1. 最大下の筋力発揮の反復では最大筋力の向上は難しい
 もし皆さんが最大跳躍高を高めたいとしたらどのようなトレーニングを行いますか?最大跳躍高よりも低い80%の高さで連続10回ジャンプするようなトレーニングでしょうか。おそらく、誰もそんなトレーニングはしないでしょう。
 ほぼ最大努力で目標とする高さにチャレンジし、そこまで届かなくなったら休憩し、疲労が回復した時点で再びそれを繰り返すというトレーニングをするのではないでしょうか?10mを1.8秒で走ることのできる選手が、10mを常に2.0秒で10本連続で走るというようなトレーニングでスプリントタイムを短縮することができるでしょうか。おそらくできないでしょう。それにもかからわらず、なぜ筋力トレーニングでは、10回連続で持ち上げられるウェイトで反復したり、最大挙上重量の例えば80%という軽いウェイトを何回も持ち上げたりするトレーニングが一般的に行われているのでしょうか。最大筋力を高めることを目的としたトレーニングでなぜ最大下の筋力発揮を繰り返すのでしょうか。最大筋力を向上させることが目的なのなら、最大筋力発揮そのものを繰り返し、疲労したら休憩をはさんで再び最大筋力を発揮するというトレーニングを行う必要があるのではないでしょうか。
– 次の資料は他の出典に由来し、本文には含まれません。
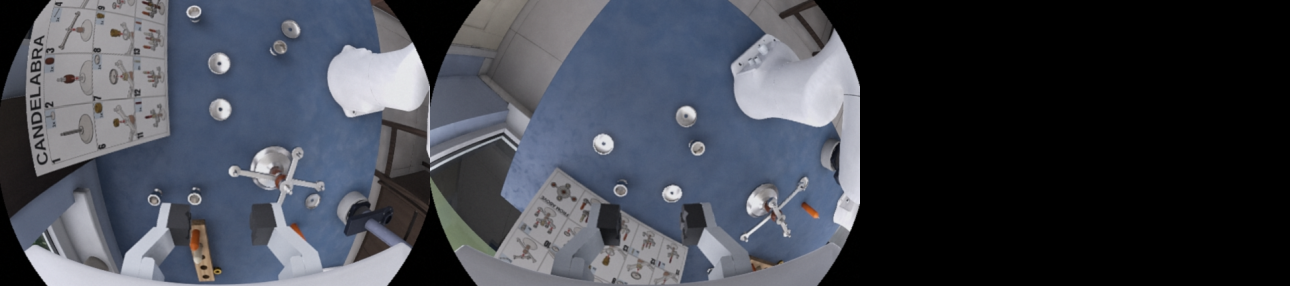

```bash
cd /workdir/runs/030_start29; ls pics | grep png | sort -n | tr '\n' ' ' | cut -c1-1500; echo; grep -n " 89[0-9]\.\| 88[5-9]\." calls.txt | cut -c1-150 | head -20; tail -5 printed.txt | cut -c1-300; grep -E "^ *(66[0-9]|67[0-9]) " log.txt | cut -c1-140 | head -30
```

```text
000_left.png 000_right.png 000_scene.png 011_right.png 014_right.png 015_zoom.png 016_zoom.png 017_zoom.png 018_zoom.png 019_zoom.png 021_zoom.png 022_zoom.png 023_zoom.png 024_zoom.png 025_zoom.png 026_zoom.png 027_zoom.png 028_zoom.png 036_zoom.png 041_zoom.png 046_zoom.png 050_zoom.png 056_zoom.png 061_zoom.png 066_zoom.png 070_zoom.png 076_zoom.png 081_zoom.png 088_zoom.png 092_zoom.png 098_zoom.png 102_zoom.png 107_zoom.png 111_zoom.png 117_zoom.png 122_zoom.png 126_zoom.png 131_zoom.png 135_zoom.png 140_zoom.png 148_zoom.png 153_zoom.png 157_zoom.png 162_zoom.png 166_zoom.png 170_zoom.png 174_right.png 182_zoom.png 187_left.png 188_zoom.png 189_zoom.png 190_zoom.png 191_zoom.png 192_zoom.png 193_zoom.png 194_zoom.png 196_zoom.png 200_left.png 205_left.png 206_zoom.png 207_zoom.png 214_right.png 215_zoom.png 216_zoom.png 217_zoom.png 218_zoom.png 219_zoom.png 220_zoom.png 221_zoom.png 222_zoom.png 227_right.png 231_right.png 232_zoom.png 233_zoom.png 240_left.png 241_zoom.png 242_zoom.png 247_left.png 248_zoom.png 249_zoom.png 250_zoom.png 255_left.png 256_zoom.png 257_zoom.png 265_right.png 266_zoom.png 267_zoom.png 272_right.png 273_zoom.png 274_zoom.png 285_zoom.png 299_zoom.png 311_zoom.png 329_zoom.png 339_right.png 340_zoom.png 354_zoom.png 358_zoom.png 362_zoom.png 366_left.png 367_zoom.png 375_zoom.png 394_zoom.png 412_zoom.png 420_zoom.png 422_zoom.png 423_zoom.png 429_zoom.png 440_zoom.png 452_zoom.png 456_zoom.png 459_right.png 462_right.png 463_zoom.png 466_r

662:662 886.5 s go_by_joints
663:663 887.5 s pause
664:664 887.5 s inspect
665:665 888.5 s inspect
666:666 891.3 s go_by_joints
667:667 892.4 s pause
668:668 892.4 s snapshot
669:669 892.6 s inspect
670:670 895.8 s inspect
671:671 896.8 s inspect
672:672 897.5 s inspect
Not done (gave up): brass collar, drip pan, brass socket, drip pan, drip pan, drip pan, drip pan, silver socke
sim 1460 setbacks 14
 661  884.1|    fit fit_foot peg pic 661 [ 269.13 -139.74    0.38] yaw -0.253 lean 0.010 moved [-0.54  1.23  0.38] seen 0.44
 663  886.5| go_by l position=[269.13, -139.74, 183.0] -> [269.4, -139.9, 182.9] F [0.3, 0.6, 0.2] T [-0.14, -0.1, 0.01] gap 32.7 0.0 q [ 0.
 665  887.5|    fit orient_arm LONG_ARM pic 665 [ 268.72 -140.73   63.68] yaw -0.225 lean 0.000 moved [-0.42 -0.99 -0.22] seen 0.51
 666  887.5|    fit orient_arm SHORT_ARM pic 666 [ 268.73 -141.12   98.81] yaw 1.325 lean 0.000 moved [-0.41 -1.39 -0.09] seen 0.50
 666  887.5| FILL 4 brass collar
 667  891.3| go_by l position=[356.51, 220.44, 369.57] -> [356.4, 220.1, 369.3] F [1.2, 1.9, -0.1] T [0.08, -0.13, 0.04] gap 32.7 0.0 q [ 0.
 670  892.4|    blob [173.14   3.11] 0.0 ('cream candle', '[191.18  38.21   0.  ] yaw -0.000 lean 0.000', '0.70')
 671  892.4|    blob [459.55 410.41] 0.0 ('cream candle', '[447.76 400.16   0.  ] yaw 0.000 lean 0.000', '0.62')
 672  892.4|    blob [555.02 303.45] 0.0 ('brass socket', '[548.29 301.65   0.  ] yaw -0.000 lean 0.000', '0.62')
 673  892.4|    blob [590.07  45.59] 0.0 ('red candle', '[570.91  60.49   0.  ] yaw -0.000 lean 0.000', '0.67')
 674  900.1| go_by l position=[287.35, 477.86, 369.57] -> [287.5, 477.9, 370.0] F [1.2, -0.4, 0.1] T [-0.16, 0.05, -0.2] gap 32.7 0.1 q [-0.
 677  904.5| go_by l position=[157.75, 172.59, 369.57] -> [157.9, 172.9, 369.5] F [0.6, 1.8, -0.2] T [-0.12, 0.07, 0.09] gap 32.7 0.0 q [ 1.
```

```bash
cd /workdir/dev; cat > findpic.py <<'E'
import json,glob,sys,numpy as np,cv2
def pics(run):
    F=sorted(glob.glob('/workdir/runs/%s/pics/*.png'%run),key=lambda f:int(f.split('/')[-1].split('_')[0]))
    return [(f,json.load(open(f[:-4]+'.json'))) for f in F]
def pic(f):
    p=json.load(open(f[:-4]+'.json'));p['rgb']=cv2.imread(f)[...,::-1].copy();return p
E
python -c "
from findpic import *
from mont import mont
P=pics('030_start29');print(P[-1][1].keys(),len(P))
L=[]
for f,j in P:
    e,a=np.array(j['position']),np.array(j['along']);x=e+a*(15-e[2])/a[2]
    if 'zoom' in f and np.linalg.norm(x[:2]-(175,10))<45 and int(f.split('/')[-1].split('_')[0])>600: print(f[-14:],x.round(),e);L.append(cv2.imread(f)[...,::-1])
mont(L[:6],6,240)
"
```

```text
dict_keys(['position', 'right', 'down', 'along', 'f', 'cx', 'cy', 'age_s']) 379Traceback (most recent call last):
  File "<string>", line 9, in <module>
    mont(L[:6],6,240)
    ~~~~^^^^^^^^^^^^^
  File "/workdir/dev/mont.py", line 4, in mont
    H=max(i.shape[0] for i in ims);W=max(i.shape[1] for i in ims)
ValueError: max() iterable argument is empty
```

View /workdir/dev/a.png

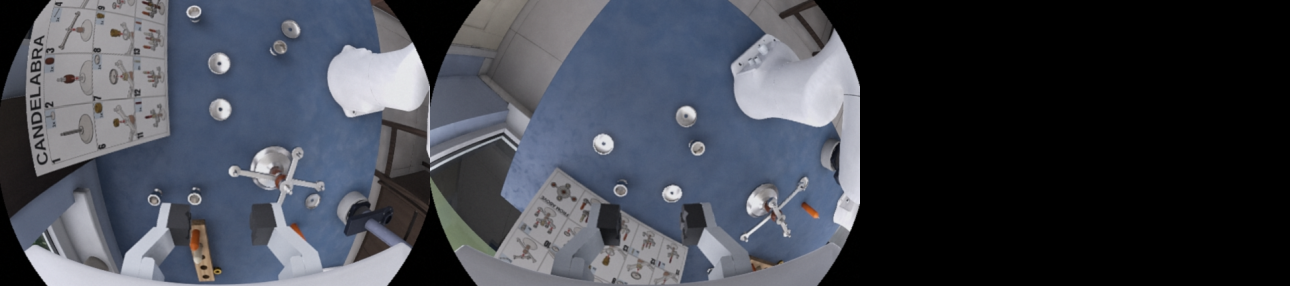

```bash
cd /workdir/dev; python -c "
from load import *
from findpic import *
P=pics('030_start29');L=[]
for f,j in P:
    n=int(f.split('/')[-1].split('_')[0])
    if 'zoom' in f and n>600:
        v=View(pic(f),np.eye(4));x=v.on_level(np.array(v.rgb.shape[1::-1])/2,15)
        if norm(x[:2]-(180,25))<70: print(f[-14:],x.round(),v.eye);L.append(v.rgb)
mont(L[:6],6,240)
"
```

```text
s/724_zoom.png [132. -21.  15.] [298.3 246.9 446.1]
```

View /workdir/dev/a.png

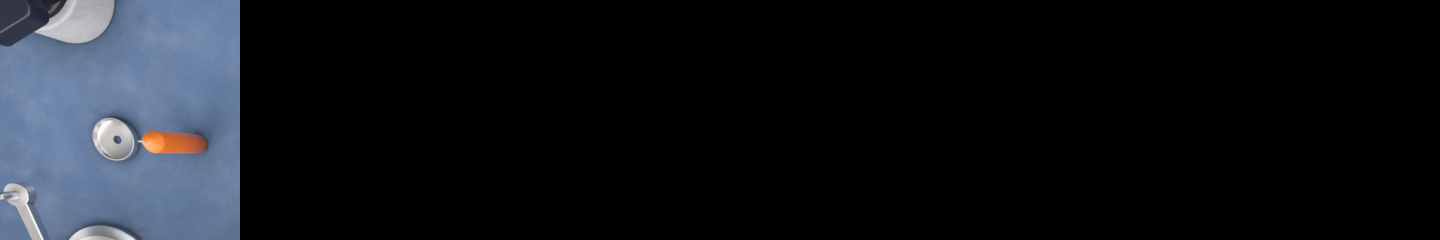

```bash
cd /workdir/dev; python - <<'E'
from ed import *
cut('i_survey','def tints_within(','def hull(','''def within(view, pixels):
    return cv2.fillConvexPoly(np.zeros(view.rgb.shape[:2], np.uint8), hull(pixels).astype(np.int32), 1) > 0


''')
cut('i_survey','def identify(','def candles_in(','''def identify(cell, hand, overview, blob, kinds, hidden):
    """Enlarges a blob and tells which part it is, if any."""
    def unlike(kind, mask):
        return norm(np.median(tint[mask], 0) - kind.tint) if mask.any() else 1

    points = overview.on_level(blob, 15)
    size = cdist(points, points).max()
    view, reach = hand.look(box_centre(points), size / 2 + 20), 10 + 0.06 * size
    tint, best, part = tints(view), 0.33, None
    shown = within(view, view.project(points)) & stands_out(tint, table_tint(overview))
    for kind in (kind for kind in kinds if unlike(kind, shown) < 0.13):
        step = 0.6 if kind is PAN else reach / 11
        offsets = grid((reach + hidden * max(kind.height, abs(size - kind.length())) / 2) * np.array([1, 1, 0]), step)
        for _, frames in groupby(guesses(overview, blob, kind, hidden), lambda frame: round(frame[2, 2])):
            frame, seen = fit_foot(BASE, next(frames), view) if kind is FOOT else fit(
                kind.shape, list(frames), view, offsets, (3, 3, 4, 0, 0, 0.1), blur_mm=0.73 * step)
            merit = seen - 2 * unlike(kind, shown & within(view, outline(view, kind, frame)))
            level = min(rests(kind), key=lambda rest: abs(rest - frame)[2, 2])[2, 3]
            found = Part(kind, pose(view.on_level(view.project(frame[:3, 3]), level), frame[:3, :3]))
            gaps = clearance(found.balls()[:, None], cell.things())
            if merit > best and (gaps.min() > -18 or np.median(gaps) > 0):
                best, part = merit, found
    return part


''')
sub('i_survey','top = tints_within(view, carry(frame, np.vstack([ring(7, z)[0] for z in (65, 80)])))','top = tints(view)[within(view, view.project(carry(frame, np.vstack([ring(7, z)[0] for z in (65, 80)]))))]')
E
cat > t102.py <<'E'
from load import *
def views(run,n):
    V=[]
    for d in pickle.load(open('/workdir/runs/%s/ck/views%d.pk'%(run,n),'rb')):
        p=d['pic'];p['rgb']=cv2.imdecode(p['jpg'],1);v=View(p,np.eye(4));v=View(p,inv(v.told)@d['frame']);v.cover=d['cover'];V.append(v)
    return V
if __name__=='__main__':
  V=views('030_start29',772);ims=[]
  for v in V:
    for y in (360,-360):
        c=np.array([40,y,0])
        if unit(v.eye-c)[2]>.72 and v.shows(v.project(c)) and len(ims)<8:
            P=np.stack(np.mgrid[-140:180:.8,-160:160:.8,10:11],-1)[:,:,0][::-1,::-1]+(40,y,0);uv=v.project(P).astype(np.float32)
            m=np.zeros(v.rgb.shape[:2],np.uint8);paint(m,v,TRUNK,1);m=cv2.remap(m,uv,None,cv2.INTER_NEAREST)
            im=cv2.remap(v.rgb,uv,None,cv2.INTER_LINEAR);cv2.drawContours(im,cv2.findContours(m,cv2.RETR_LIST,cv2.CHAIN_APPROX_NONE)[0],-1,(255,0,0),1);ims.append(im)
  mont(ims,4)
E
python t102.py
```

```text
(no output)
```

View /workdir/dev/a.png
 もっとも、持久力トレーニングなら話は別です。最大有酸素性走速度が時速20kmの選手がそれを向上させるためには、例えばその80%に相当する時速16kmで10秒走り10秒休むといったインターバルトレーニングをすると効果があることは明らかです。
 ここには、トレーニングで働きかける対象となるエネルギー代謝システムの違い(ATP-CP系かそれとも解糖系と有酸素系か)や器官・組織(呼吸器や心臓の筋肉か骨格筋か)や動員させる骨格筋筋線維のモーターユニットのタイプと数の違い(FTかSTか)があります。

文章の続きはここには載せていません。